2 definitions by Ped

An emo kid is someone who, because of his or her poor self-image, feels the need to segregate himself from the bulk of the society. By presenting a ridiculously exaggerated appearance of individuality, the emo kid bolsters his ego-centricity, thereby masking a sense of alienation behind the mirage-like appearance of self-solidarity.

Emo kids, who are sometimes referred to as "whining children", derive their sense of identity against that which is outside the narrow "emo" canon of thinking. They are often viewed as pests by those with a sense of self-confidence.

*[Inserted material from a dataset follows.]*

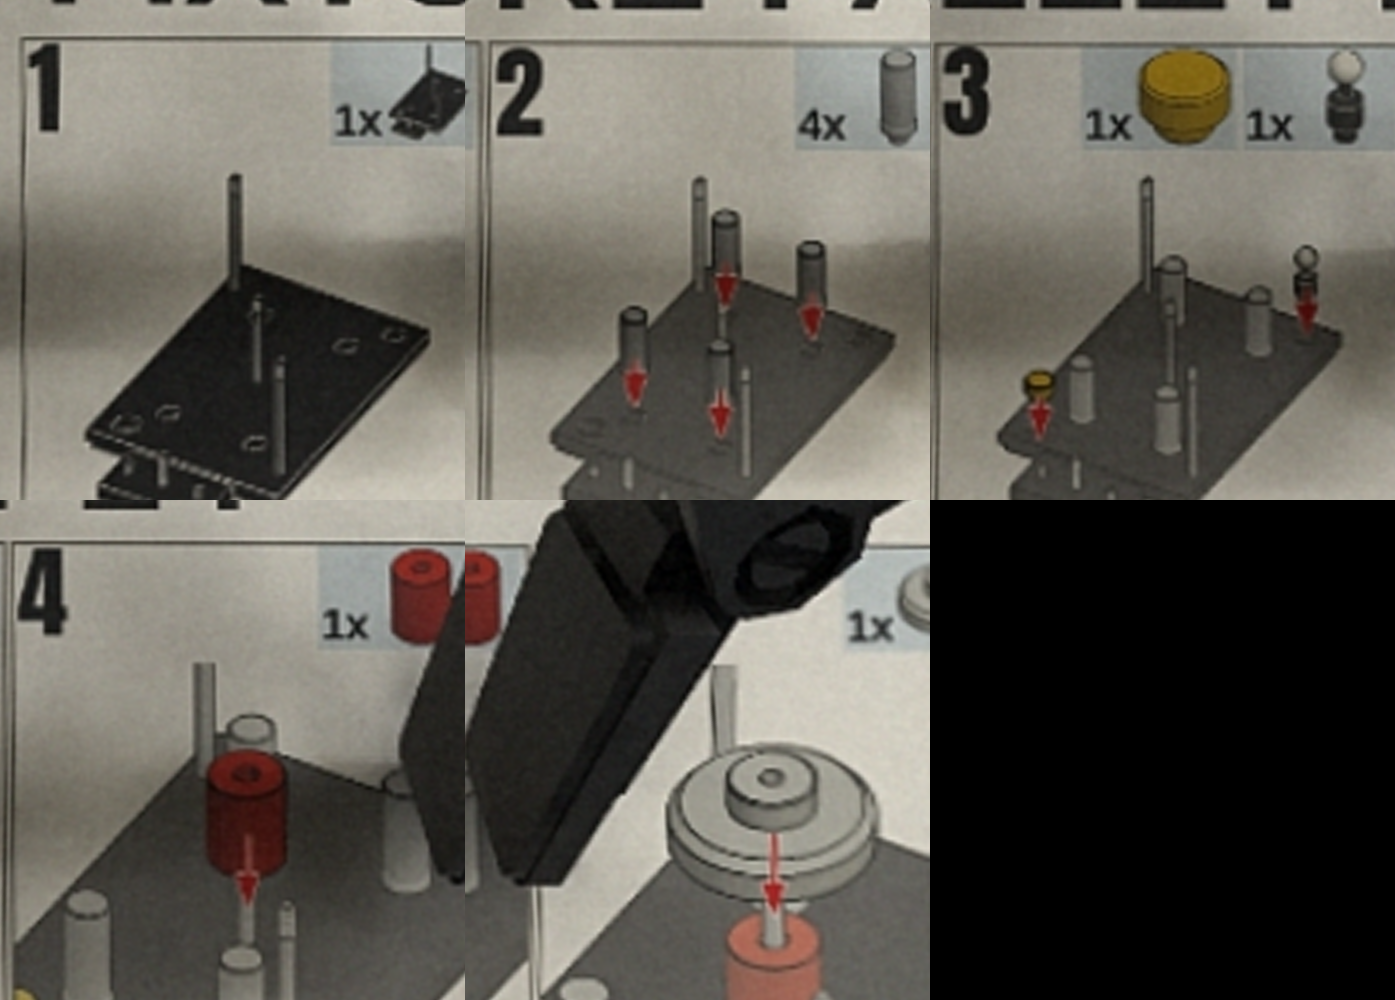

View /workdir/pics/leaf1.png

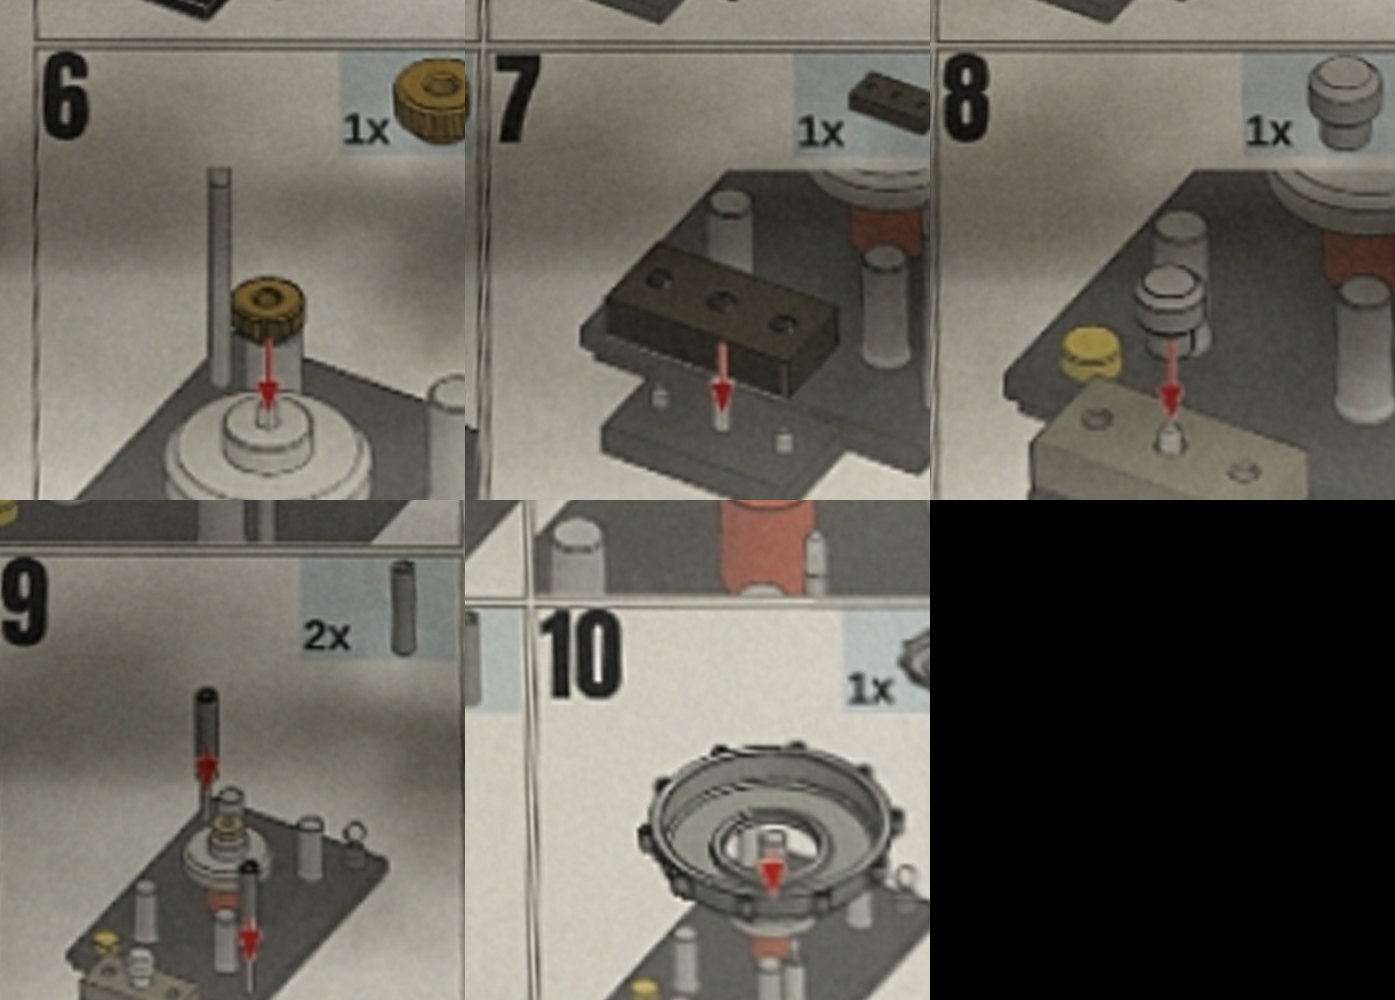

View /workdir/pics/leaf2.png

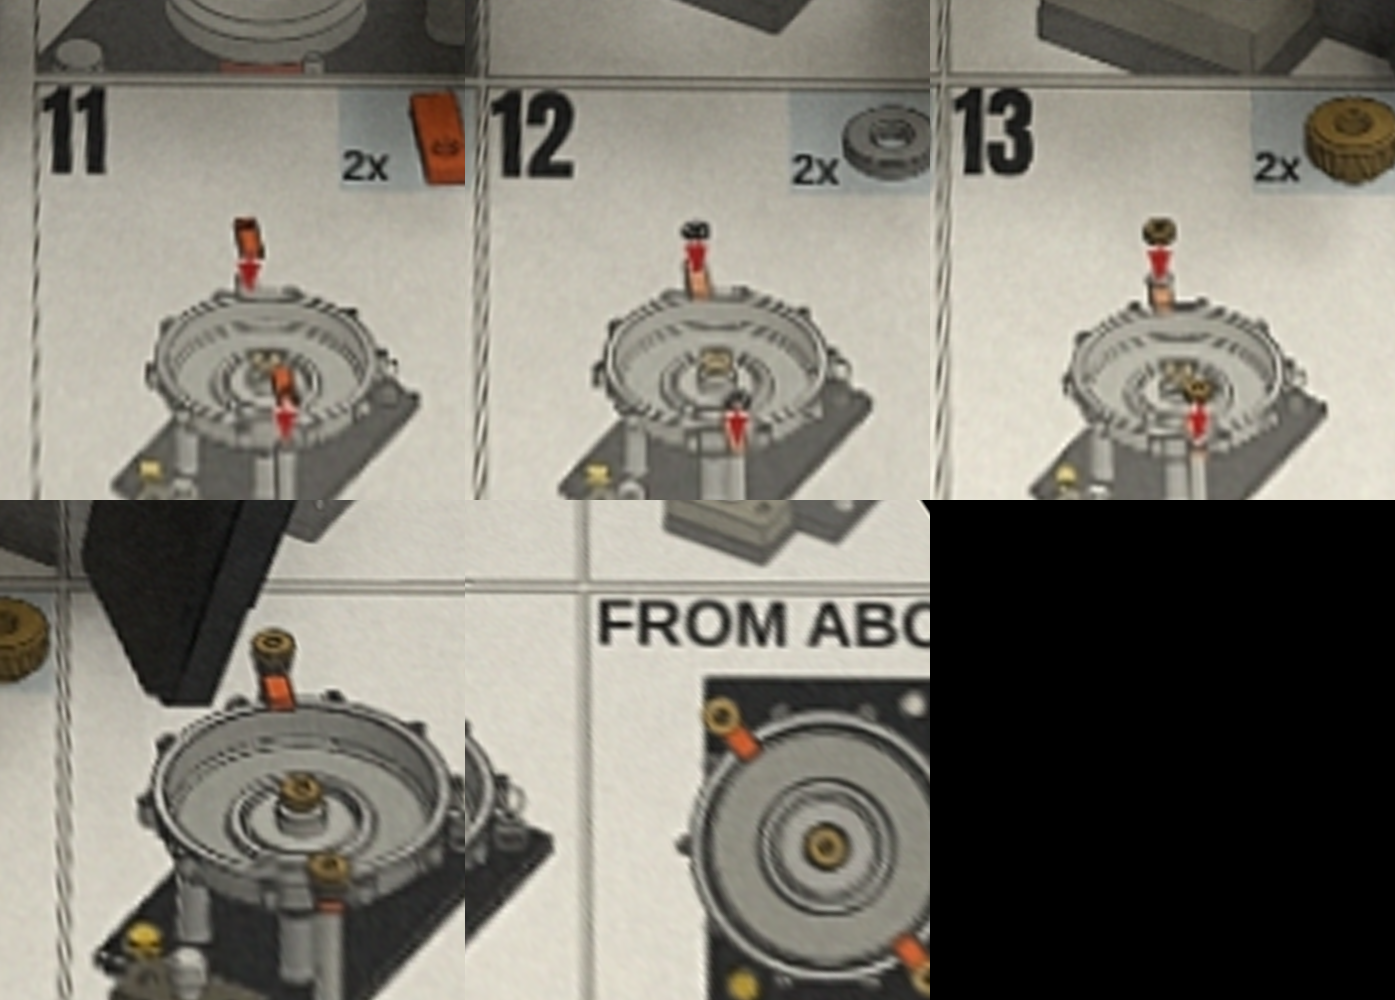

Identifying characteristics include badly written poetry, the perception of talent where no such talent exists, be it in self or admired "artists", a style of dress that reflects the ill-sophistication of a parrot's hierarchy, and a general lack of awareness as to how the world really works and how things actually are. Generally speaking, emo kids understand the world by comparing it to a childishly unrealistic system of ideals.
Emo kid (unisex): "Once I took 8 Tylenol and slit my wrists sideways. My parents took me to the hospital in their BMW* and the doctors sent me to a psychiatrist, but I don't take the pills he gave me because I hate the pharmaceutical industry, it's so corrupt and evil. Lets go down to Cafe Bean and write haiku on our laptops."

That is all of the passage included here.